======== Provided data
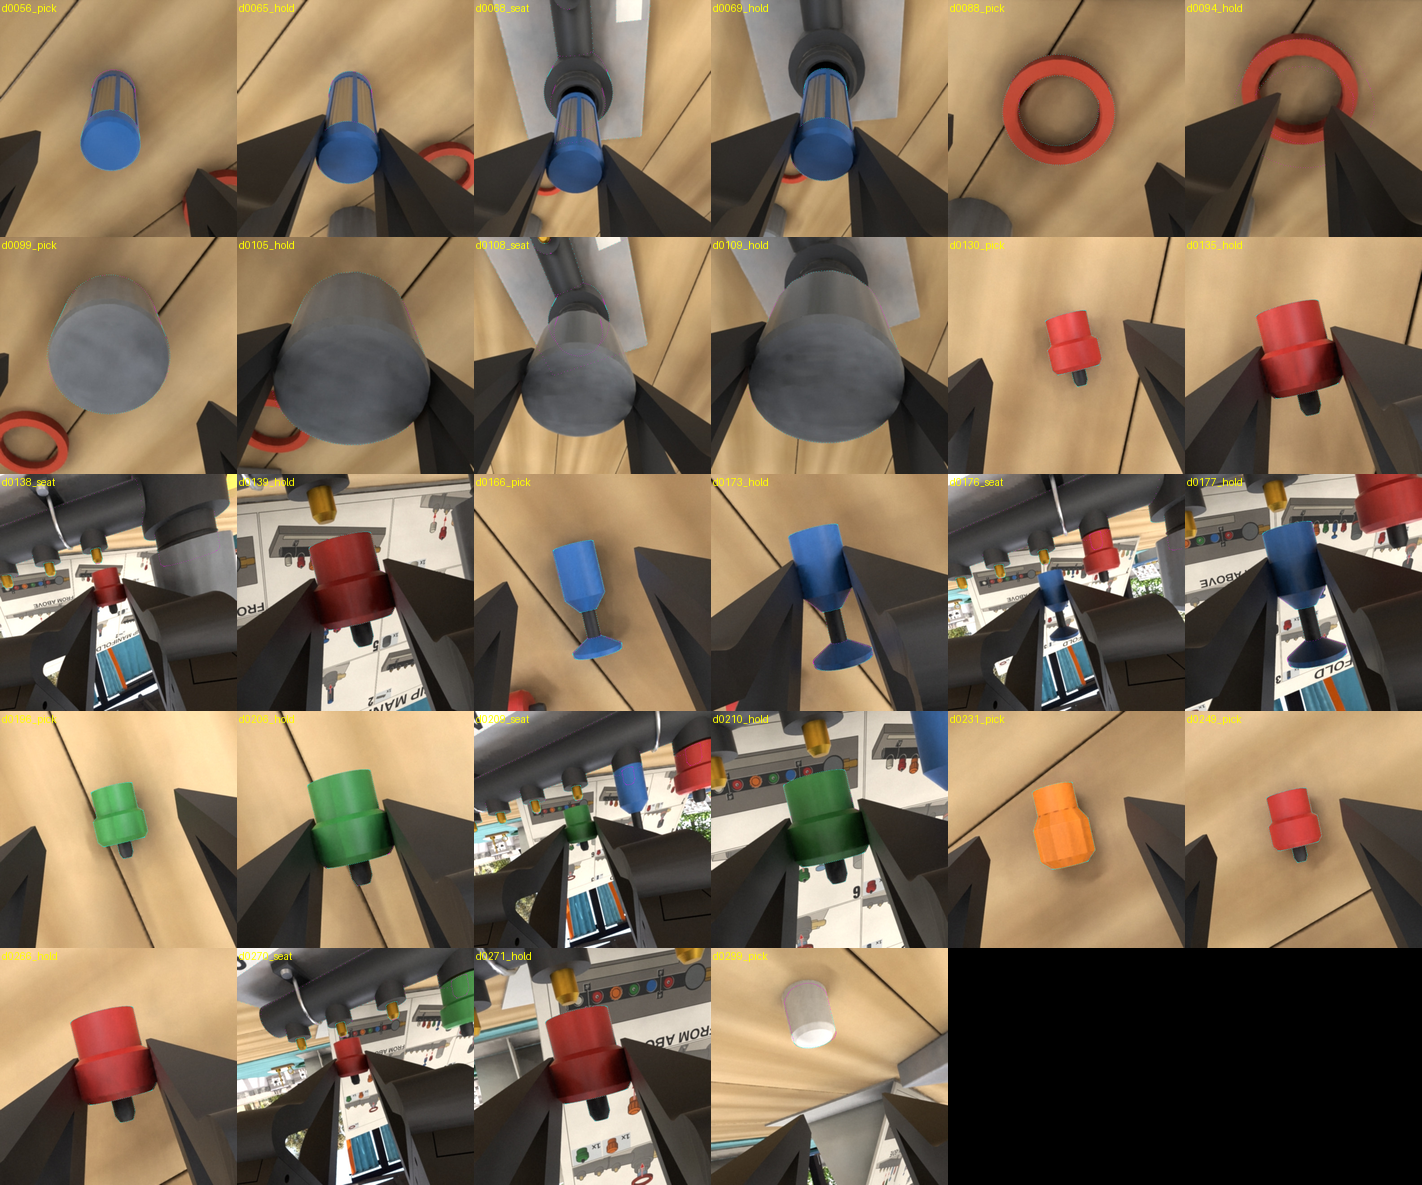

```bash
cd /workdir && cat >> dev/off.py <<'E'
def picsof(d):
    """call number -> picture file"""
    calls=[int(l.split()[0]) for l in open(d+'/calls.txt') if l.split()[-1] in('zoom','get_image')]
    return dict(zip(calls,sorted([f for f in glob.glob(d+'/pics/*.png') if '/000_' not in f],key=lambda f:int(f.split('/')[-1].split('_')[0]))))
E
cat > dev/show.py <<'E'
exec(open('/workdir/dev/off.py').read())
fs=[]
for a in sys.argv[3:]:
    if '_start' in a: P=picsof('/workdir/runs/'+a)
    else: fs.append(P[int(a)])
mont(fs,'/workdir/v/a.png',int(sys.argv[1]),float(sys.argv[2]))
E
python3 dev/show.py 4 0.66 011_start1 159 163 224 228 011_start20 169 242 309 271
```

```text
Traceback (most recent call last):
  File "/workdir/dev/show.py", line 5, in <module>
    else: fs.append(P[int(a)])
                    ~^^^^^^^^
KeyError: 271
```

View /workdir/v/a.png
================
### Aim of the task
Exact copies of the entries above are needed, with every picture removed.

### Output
```bash
cd /workdir && cat >> dev/off.py <<'E'
def picsof(d):
    """call number -> picture file"""
    calls=[int(l.split()[0]) for l in open(d+'/calls.txt') if l.split()[-1] in('zoom','get_image')]
    return dict(zip(calls,sorted([f for f in glob.glob(d+'/pics/*.png') if '/000_' not in f],key=lambda f:int(f.split('/')[-1].split('_')[0]))))
E
cat > dev/show.py <<'E'
exec(open('/workdir/dev/off.py').read())
fs=[]
for a in sys.argv[3:]:
    if '_start' in a: P=picsof('/workdir/runs/'+a)
    else: fs.append(P[int(a)])
mont(fs,'/workdir/v/a.png',int(sys.argv[1]),float(sys.argv[2]))
E
python3 dev/show.py 4 0.66 011_start1 159 163 224 228 011_start20 169 242 309 271
```

```text
Traceback (most recent call last):
  File "/workdir/dev/show.py", line 5, in <module>
    else: fs.append(P[int(a)])
                    ~^^^^^^^^
KeyError: 271
```

View /workdir/v/a.png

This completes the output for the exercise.